Vers de nouvelles relations entre hommes et femmes

L’oppression des femmes n’est pas récente, le caractère patriarcal de la société, et les avantages que les hommes peuvent en tirer, plongent leurs racines bien au-delà des formes sociales actuelles de celle-ci. Le rapport inégal homme-femmes traverse aujourd’hui tous les champs du social, tous les moments de la vie d’une femme ou d’un homme.

La lutte pour en finir avec le caractère patriarcal et oppressif de la société pour les femmes est un objectif important auquel nous devons nous attacher.

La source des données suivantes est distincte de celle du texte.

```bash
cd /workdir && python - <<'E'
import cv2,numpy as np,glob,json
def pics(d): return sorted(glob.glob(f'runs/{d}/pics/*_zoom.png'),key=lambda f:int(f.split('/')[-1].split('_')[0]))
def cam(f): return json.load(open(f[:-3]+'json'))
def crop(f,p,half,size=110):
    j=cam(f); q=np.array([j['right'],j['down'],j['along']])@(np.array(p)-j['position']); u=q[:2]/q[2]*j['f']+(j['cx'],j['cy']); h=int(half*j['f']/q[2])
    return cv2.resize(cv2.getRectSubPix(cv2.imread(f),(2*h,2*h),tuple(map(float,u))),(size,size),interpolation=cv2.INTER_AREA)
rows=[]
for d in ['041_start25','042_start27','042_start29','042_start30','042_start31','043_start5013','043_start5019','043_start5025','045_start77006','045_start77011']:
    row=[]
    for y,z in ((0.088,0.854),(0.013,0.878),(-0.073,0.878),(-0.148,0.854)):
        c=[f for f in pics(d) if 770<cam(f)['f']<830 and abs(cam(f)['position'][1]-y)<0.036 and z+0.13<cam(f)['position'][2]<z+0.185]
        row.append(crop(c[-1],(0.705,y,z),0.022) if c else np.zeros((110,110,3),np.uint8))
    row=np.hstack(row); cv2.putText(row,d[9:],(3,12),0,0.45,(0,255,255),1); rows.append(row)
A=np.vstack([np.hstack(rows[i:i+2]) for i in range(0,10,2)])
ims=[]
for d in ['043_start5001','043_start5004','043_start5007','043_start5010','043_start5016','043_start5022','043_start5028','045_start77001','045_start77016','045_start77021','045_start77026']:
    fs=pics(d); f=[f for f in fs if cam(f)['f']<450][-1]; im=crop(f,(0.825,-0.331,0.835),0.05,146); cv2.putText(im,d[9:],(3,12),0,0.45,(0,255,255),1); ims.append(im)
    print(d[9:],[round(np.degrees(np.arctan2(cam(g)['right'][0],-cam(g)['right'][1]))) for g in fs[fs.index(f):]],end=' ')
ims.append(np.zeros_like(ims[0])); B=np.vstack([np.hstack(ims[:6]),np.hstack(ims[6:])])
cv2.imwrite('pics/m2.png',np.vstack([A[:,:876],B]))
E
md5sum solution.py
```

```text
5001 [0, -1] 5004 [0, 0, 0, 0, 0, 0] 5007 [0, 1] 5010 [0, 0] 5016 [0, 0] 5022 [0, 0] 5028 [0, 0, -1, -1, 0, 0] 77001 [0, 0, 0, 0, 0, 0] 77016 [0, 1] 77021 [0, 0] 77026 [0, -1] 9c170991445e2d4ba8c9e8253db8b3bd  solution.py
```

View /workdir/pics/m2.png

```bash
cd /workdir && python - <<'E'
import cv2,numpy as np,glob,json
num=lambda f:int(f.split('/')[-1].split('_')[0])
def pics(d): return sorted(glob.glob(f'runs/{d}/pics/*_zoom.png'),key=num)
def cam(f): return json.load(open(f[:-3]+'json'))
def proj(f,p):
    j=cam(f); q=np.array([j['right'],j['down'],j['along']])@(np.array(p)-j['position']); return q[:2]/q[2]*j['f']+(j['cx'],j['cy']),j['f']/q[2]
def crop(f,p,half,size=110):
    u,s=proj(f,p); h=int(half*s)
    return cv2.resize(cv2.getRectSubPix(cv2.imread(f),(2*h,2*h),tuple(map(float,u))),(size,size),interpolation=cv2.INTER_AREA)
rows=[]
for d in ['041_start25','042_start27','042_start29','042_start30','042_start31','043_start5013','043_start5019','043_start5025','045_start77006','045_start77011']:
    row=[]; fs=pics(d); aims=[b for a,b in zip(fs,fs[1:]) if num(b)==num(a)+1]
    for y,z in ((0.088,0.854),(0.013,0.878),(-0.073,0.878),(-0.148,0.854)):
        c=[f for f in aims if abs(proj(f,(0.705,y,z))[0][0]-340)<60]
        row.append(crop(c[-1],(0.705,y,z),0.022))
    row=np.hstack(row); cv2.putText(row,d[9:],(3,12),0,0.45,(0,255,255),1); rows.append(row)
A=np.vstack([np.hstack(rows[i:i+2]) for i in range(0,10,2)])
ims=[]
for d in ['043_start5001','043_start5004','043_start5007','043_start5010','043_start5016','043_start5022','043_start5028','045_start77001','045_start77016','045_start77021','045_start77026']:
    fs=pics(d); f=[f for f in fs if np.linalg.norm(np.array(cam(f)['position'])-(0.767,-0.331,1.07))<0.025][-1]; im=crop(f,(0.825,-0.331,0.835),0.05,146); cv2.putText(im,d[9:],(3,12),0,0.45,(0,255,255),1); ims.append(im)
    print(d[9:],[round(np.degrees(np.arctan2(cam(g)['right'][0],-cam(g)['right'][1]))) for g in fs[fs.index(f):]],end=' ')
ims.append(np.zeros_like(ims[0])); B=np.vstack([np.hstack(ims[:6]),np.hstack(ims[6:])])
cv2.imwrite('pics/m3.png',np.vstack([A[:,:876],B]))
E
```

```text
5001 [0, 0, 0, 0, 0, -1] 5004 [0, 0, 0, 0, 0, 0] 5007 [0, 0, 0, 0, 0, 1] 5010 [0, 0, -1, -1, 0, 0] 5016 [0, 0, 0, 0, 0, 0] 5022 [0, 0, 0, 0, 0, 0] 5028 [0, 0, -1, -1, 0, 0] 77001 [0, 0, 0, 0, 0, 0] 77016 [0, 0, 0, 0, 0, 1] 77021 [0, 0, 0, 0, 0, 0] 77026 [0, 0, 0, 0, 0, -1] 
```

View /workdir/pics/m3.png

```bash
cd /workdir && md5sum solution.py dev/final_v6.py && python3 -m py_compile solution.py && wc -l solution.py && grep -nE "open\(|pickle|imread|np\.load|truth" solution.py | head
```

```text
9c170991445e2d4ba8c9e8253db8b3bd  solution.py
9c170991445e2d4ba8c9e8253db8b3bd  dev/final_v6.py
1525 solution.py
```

Il y a le travail qu’on paie et celui qu’on ne paie pas. La société actuelle met le premier en avant. Tout travail qui n’est pas directement générateur de profits est dévalorisé, voire ignoré. En effet, le travail effectué dans le secteur « non monétaire », notamment domestique au sens large, incluant des pans importants de l’éducation et des soins donnés à des tiers, est principalement fourni par les femmes. Or, ce travail n’est presque jamais pris en compte dans les théories, analyses et programmes économiques usuels Et ce choix politique, malgré les progrès de l’égalité formelle, entretient l’oppression des femmes.

Pour la majorité d’entre elles après le travail payé vient un deuxième labeur quotidien : tâches domestiques, temps de déplacement, présence pour les enfants, soins médicaux, etc. La liste est longue de tout ce qu’il faut faire pour entretenir la vie et assurer la reproduction sociale. Et on le sait : ces tâches prennent autant de temps que l’horaire de travail et reposent toujours, pour l’essentiel, sur les femmes.

L’égalité juridique ne supprime pas cette inégalité des sexes. L’égalité réelle impose de modifier cet héritage patriarcal. Opprimant pour les femmes, il mutile aussi toutes les relations humaines en confinant femmes et hommes dans des rôles prédéfinis. Le partage des tâches, hors du travail rémunéré, est une nécessité et un droit pour les femmes et pour les hommes.

Aujourd’hui, face à la crise, la situation spécifique des femmes dans la société en fait doublement des victimes des initiatives que prennent la droite et le patronat. En effet, les femmes sont souvent les premières pénalisées par ces attaques : tant comme salariées (augmentation de l’âge de la retraite, introduction du travail de nuit dans l’industrie, licenciements « préférentiels », maintien des inégalités salariales...) qu’à la suite des mesures de démontage des prestations sociales auxquelles elles sont soi-disant « naturellement » appelées à suppléer (parascolaire, petite enfance, soins hospitaliers, etc..).

Une société réellement égalitaire reste à conquérir. Elle implique de favoriser la formation professionnelle des femmes, l’égalité des salaires et des statuts professionnels, mais aussi de combattre les mentalités patriarcales et les violences faites aux femmes : droit à l’avortement, à la contraception, pouvoir des femmes sur leur propre corps, lutte contre la violence conjugale, contre l’inceste, le viol, la pornographie, le harcèlement sexuel, ainsi que la valorisation du travail domestique et la lutte pour la répartition du travail (et du pouvoir de décision !) au sein de la famille sont toujours à l’ordre du jour.

Avec la nouvelle idéologie du « tout au marché » et les effets dévastateurs de la mondialisation, on assiste à un renouveau de la dégradation de l’image de la femme, utilisée comme objet (media, industrie du sexe, prostitution étroitement liée d’ailleurs à la promotion de la violence), solidaritéS entend lutter contre toutes les formes de violence faites aux femmes (et aux enfants, aussi, évidemment), pour leur pleine maîtrise de leur propre corps.

Une transformation des mentalités et des pratiques des hommes est indispensable sur toutes ces questions. Celle-ci ne saurait avoir lieu sans qu’on donne toute sa place et qu’on favorise la lutte des femmes elles-mêmes pour conquérir leur espace et leur temps dans la société.

Bien des organisations syndicales ou progressistes (dont solidaritéS fait partie) ont encore des carences importantes sur ce plan.

En conséquence, s’il serait présomptueux pour notre mouvement de se proclamer simplement « féministe », nous déclarons du moins que la construction de notre mouvement vise explicitement et clairement cet objectif, qui a rang parmi nos priorités fondamentales.